Aggregate your evaluation metrics, see where failures cluster, and fix them systematically.

Steps

  • Create an Evaluation Dashboard
    • Summaries: pass rate across tasks/features, confusion matrices, distribution of error types.
  • Error Analysis
    • Sample from failed outputs. Work with domain experts to label the root cause (e.g., “lack of user context,” “wrong function call,” “hallucinated references”).
  • Fix & Retest
    • Adjust prompts, add constraints, refine training data, or revise tool-calling logic.
    • Re-run the same tests to confirm improvement.
  • Decide on Next Steps
    • If the model is good enough, proceed to pilot or A/B testing.
    • Otherwise, keep iterating, gathering more data or exploring fine-tuning, specialized guardrails, etc.

Checklist

  • I have a mechanism (dashboard, spreadsheet, logs) to see pass/fail rates.
  • I read through a sample of fails to classify root causes.
  • I made changes (prompt engineering, training, RAG approach, etc.) to address top failure modes.
  • I re-ran my tests to see if I improved performance.

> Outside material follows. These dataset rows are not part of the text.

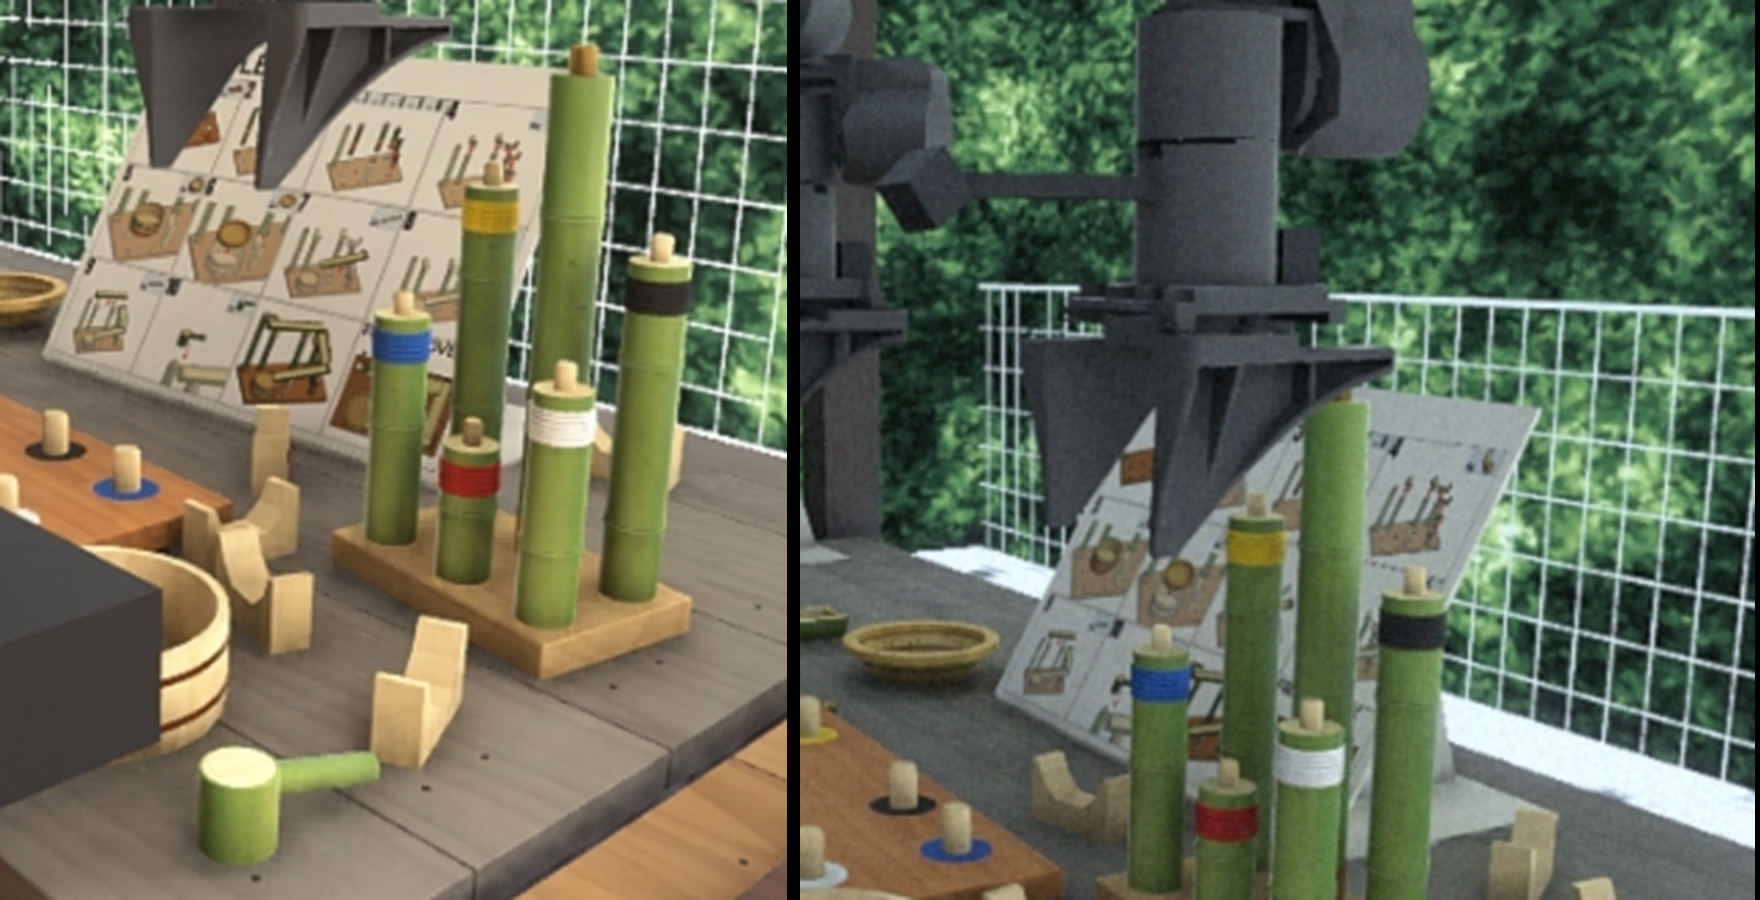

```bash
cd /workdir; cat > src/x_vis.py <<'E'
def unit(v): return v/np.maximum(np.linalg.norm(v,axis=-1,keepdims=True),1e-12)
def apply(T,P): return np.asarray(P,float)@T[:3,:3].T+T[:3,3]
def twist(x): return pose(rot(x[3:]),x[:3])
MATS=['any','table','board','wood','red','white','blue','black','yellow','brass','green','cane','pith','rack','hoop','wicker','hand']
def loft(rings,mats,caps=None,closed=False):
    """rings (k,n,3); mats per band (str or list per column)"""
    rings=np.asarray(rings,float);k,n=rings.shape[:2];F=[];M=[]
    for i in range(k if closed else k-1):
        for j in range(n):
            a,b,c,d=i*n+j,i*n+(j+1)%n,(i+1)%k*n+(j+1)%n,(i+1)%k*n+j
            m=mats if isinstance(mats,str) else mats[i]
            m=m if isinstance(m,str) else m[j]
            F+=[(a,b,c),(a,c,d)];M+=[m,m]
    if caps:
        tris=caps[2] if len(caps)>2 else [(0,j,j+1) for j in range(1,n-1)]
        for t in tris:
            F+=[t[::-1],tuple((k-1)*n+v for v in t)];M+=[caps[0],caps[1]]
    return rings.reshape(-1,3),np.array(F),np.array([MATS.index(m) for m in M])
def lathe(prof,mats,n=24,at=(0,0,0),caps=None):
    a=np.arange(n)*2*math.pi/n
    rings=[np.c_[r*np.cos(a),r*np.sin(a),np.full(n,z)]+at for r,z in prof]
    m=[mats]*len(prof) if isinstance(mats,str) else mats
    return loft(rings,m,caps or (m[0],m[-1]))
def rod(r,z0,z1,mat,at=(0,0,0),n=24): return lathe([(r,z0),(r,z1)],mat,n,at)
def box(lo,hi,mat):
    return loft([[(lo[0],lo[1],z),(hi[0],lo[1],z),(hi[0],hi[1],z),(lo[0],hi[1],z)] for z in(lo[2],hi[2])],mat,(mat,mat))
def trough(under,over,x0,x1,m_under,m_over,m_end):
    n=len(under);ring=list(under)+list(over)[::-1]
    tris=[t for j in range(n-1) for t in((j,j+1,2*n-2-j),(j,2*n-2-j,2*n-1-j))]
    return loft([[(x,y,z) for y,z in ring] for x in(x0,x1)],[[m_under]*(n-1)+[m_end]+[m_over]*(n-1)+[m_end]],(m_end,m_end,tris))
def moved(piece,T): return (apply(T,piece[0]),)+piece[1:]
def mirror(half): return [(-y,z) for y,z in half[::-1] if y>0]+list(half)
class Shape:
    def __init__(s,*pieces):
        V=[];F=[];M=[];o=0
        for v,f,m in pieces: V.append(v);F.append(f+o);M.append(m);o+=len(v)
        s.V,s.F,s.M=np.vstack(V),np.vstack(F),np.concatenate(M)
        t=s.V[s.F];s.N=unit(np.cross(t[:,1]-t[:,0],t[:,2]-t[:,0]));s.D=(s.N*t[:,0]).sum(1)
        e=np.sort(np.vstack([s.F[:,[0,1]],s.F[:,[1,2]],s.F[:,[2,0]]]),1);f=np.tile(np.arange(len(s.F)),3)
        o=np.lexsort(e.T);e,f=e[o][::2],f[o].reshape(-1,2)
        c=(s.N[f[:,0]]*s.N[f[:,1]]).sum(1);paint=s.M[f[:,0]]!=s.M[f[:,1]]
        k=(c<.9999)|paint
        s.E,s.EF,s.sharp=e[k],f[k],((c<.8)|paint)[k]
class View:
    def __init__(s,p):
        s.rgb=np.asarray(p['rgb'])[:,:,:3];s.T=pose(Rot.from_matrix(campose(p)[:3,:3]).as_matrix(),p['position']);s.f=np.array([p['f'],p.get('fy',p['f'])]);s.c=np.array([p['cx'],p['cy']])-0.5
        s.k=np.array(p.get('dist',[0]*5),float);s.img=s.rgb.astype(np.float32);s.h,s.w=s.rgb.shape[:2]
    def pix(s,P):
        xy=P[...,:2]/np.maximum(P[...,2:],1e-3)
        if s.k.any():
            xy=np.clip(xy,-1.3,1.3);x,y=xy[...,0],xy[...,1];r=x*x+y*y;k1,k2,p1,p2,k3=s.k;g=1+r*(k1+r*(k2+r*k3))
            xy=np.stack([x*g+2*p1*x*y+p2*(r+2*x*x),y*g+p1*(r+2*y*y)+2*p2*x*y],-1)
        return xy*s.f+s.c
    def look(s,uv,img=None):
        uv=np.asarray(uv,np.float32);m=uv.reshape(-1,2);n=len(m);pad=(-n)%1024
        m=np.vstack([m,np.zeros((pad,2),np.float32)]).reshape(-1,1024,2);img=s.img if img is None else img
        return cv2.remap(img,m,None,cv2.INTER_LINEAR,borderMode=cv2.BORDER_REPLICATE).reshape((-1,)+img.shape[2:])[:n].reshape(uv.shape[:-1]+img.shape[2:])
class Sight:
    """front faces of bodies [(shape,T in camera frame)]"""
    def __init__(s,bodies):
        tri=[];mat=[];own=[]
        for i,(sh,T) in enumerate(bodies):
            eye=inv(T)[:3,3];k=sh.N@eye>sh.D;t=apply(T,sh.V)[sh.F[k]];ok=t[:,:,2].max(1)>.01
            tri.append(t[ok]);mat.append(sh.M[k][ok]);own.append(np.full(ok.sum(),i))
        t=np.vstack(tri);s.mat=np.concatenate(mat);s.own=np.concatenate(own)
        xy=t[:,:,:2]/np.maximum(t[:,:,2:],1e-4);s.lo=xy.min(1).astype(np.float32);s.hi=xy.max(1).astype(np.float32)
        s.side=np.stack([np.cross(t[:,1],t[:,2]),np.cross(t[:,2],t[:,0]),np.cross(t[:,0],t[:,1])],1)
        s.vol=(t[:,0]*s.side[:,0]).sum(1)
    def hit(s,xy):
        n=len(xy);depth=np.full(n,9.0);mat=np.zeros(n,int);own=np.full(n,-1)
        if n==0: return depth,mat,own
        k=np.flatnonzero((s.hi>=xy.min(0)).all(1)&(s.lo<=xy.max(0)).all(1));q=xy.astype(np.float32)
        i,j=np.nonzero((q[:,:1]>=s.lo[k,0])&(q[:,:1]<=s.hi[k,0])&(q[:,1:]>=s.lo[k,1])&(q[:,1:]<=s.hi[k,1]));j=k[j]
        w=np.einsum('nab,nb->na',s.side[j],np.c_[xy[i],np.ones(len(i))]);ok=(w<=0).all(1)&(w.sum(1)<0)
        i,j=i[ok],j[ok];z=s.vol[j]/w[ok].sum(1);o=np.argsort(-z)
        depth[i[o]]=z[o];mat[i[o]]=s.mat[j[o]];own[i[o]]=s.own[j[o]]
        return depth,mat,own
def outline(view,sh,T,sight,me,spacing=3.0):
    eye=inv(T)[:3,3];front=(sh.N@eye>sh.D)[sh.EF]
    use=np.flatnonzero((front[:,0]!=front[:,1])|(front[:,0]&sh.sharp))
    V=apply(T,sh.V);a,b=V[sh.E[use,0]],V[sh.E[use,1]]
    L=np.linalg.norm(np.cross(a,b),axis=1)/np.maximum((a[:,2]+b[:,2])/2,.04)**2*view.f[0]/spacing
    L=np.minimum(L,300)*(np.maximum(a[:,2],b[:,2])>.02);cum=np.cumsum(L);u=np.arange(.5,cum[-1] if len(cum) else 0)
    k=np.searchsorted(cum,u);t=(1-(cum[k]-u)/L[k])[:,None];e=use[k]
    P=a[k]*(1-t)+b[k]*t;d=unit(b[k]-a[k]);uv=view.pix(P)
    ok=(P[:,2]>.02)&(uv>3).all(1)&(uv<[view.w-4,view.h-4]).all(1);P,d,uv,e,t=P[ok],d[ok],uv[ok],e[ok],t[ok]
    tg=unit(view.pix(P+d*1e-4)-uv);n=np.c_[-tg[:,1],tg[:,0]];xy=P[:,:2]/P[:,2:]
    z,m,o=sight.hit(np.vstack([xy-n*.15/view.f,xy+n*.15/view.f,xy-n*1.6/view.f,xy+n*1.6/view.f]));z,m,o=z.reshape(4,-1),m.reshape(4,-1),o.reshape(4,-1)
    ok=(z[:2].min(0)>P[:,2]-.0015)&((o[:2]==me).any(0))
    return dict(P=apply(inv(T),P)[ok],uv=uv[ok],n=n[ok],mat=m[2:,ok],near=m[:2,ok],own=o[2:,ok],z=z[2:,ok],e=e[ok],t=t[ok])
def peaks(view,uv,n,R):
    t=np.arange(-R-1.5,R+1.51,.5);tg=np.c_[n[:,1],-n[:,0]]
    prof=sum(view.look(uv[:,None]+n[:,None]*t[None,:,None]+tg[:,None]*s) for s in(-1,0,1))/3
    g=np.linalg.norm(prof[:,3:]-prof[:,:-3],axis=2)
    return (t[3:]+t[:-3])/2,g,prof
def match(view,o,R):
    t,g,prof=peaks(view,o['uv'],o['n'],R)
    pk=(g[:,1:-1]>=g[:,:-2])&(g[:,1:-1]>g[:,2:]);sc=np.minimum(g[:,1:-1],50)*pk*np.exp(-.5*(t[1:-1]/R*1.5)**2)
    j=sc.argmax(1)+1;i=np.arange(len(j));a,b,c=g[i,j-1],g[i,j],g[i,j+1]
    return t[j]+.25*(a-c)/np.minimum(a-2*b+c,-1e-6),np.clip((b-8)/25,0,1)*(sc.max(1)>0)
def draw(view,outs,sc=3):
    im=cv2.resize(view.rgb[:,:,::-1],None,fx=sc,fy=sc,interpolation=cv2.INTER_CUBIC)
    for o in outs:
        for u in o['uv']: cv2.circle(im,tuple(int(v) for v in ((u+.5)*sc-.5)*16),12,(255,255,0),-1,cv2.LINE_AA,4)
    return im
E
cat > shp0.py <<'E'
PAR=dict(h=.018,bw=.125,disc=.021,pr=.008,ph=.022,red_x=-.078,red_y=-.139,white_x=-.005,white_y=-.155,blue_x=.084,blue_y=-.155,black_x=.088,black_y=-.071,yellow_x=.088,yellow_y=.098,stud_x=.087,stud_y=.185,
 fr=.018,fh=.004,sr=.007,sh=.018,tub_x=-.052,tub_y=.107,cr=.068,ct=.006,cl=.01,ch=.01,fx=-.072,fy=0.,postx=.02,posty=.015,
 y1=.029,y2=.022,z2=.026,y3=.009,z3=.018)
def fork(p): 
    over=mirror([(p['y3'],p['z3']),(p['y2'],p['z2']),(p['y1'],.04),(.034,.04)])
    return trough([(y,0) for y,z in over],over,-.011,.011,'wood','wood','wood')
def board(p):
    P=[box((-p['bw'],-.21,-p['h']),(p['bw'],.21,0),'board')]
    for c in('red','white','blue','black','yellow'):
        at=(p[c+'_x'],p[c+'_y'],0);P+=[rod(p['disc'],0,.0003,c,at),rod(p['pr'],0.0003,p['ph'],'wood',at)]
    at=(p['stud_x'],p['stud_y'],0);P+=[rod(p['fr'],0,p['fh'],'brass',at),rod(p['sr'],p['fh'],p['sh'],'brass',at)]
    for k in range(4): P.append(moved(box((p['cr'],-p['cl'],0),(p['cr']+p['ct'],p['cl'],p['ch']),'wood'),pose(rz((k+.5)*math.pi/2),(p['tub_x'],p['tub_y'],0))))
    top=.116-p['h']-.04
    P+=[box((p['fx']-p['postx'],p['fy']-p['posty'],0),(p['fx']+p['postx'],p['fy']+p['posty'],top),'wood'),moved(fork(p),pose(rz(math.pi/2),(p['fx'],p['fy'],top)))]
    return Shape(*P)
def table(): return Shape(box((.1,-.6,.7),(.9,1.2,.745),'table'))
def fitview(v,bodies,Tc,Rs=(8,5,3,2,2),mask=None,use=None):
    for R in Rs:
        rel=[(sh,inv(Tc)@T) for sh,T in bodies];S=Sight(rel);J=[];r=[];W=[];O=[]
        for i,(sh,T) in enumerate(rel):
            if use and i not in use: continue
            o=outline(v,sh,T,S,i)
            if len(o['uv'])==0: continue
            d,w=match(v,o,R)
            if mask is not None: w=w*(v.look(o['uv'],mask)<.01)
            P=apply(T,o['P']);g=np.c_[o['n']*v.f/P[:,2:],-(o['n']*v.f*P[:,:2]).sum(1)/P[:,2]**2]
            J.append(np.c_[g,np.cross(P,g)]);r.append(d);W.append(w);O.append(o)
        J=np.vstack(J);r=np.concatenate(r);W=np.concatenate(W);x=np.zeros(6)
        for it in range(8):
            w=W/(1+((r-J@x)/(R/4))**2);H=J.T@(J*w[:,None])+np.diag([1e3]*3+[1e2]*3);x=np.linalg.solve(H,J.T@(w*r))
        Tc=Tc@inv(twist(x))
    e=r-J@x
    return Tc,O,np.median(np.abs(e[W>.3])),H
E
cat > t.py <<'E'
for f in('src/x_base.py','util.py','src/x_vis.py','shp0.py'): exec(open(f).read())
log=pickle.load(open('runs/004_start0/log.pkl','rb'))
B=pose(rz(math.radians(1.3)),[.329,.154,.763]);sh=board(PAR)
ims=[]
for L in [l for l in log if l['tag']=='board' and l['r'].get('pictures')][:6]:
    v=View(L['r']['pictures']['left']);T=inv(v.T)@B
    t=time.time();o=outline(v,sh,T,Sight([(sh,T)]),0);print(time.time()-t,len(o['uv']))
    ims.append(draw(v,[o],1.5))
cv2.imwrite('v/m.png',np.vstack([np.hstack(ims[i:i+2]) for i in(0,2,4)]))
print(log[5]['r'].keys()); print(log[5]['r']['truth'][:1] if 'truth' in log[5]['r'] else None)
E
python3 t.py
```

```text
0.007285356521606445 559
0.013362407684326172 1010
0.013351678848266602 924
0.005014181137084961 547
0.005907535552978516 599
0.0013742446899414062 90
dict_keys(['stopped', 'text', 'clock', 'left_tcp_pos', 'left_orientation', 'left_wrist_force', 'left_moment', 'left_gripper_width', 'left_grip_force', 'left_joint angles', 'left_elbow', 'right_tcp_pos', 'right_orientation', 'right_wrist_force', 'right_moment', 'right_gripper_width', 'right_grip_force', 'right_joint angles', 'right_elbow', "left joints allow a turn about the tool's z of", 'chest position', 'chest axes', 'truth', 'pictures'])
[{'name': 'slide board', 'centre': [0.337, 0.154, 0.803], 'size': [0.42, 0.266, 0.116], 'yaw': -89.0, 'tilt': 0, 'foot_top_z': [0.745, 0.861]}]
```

Deployment, Monitoring & Maintenance

Goal

Once your AI is in production, continue monitoring and evaluating it to catch regressions and drift.

Ongoing Steps

  • Live Feedback & Logging
    • Capture real user interactions (traces), especially failures or escalations.
    • Periodically label them and feed them back into your test suite.
  • Drift Monitoring
    • Watch if model performance degrades over time or if user behavior changes.
    • Re-run your test suite on a schedule or after major updates.
  • Expansion
    • As your use cases grow, add new tests or scenarios.
    • Create specialized or more granular LLM judges if certain tasks become critical.

Checklist

  • I have a plan for logging real-world usage (including final responses, error codes, user feedback).
  • I set a schedule or triggers (e.g., monthly, new model release) to re-run the entire evaluation suite.
  • I have a strategy for building new tests and fix-forward improvements as the model or data evolves.

Final Tips & Recap

  • Keep It Simple
    • Start with the most critical tasks and basic pass/fail. Don’t chase dozens of metrics before you have the fundamentals.
  • Engage Domain Experts
    • They define “good” in practice. Build your test data and “LLM-as-a-Judge” prompts around their guidance.
  • Look at the Data
    • The real value often comes from systematically inspecting test failures and seeing how the AI actually behaves.
  • Iterate
    • Testing and evaluation is not one-and-done. Build a routine for continuous refinement.

Closing Notes

  • Start small: Even a handful of high-value test cases can surface big issues early.
  • Refine often: As you learn from real user data, keep updating your test sets and evaluation plan.
  • Keep it actionable: Use pass/fail judgments and short critiques rather than complex, subjective numeric scales—this gives you a direct path to improvements.